I bent down to listen to his breathing through her stethoscope and heard a lot of wheezy, crackly and popping noises coming from deep within his lungs. Not the smooth, silent, glass like, flow of air you should hear from someone who is healthy.
“Odis we need to get a sputum sample from you for the lab, do you think that you can do that for me? I will help you. Have you been using your flutterer?”
“He needs to use his flutterer,” Pam tells me “It’s to exercise his lungs so that he can get more air in there to help him not to feel so winded, and it will help him to expel some of the stuff that is in his lungs preventing him from breathing better.”
“No, not much. I have no breath to do that thing.” Odis wheezed.
“Well you need to use your flutterer. It will help you to take deeper breaths so you can cough up some of that junk in your lungs. If you do not try to use it you will just struggle to get air into your lungs. Now, I need you to take a deep breath and blow into your flutter to make you cough so we can get our sample.”
“Well ok, but I don’t think I can do it” Odis said with out much interest at all.
Pam held the flutterer to Odis’ mouth and told him to blow as hard as he could. Odis did, and after that he began to wheeze and cough and you could hear a deep rattle in his lungs. Pam encouraged him by patting his back and telling him to cough harder and that he was almost there. I can honestly say it was not pleasant to watch, but it was life and I was going to be a part of it in the near future. Pam grabbed the specimen cup quickly as a huge amount of gray, lumpy sputum came up, out and into the specimen cup.
“Odis, that was great. Now just lie back and rest a bit. Get your breath, and I’m going to fix your pillow for you so you are more comfortable.” Pam said as she started to fluff up Odis’ pillow. She stood there, over him, for just a brief second and “petted” his hair back off of his forehead as a mother would do to a child. It was those kinds of gestures that stood out to me the most. “I’ll be back in a bit to check on you and give you a treatment. If you need anything, just buzz me.” Pam told him as we were leaving the room.

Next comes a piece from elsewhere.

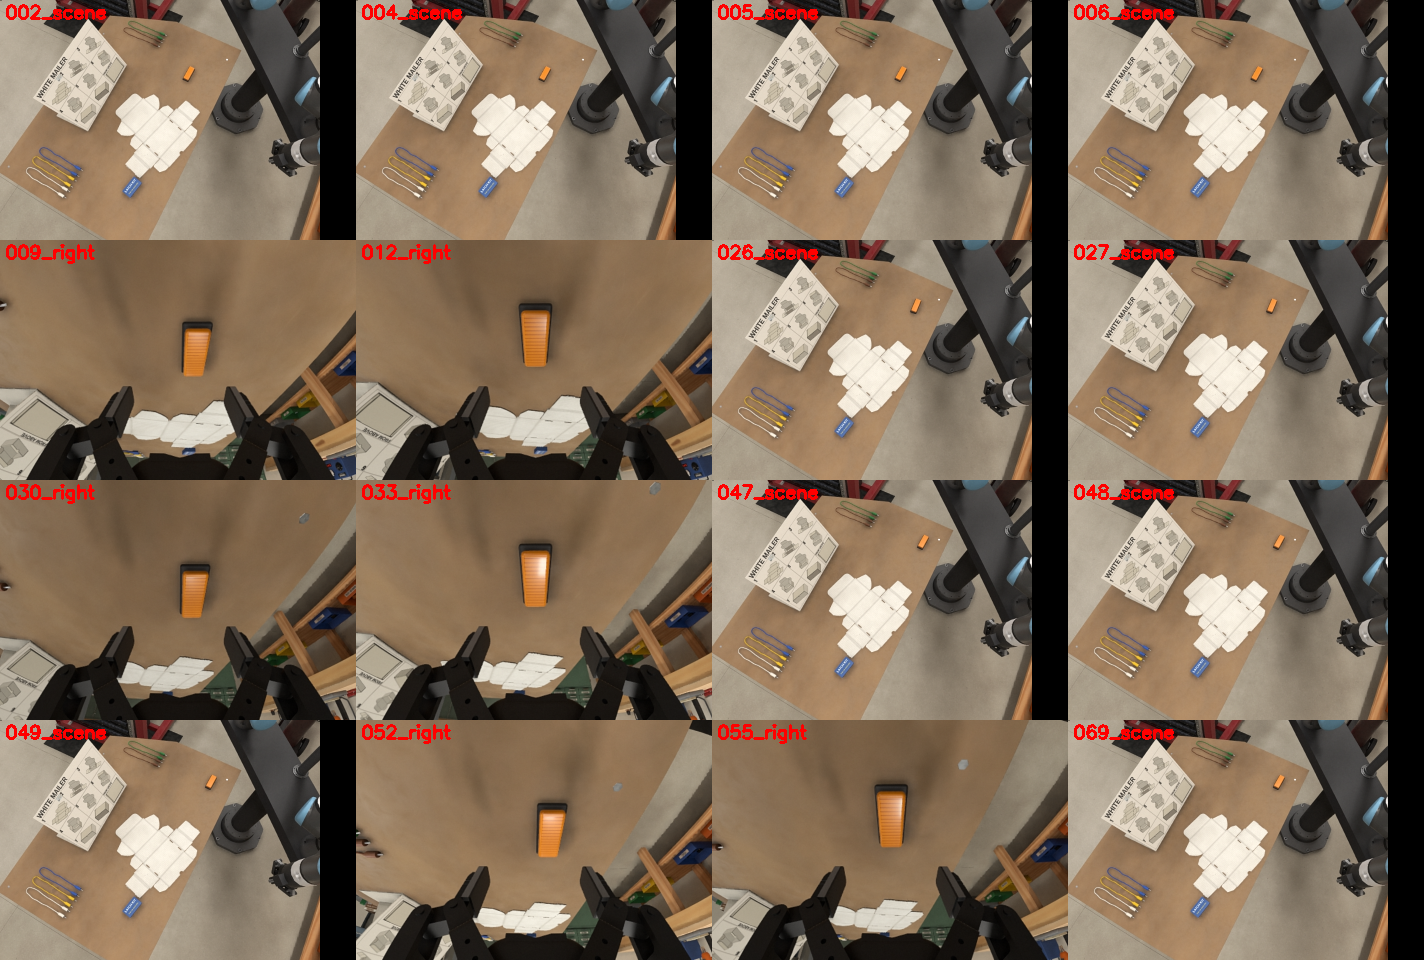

“Ok.” Odis said in a wheezy whisper.
Pam and I proceeded to the nearest nurse’s station with our specimen and the nurses all scattered like bugs when the lights get turned on. Obviously they knew what she was going to do with her specimen as they had seen it before. “Pam, can’t you go do that someplace else, we just had lunch here and would like to keep it.” one nurse says while walking away.
Pam looks up with a smile and says “Well if you can’t run with the big dogs, then stay on the porch! You guys are such wimps! If it wasn’t for us therapists who do you think would be doing this?” she tells the group “Gosh they see a little sputum in a cup and they about barf, its all in a days work!” “I have to put this in the cytology solution so that they can run their tests on it and look at the cancer cells.” As she was telling me this she began to scrape out the gray, sticky, lumpy sample with a tongue depressor used as a spoon into the cytology solution. “Oh this is gross,” Pam says “There’s food and chunks in here, the poor guy can’t even hardly swallow.”
I shadowed Pam for a good part of the afternoon and really began to have a good understanding of what these individuals do. Respiratory therapists are behind the scenes in the hospitals and nursing homes in which they work. They are not doctors, or nurses, and they do not get credit where credit is due. They are highly skilled in the jobs that they do, and they do jobs that many of us would not want because of what is involved physically and emotionally. There are always going to be patients who cannot be saved, or will not live, but it is these therapists who make the difference in the patient’s lives and the quality of life that they have left. It is the respiratory therapists who make the difference between life and breath.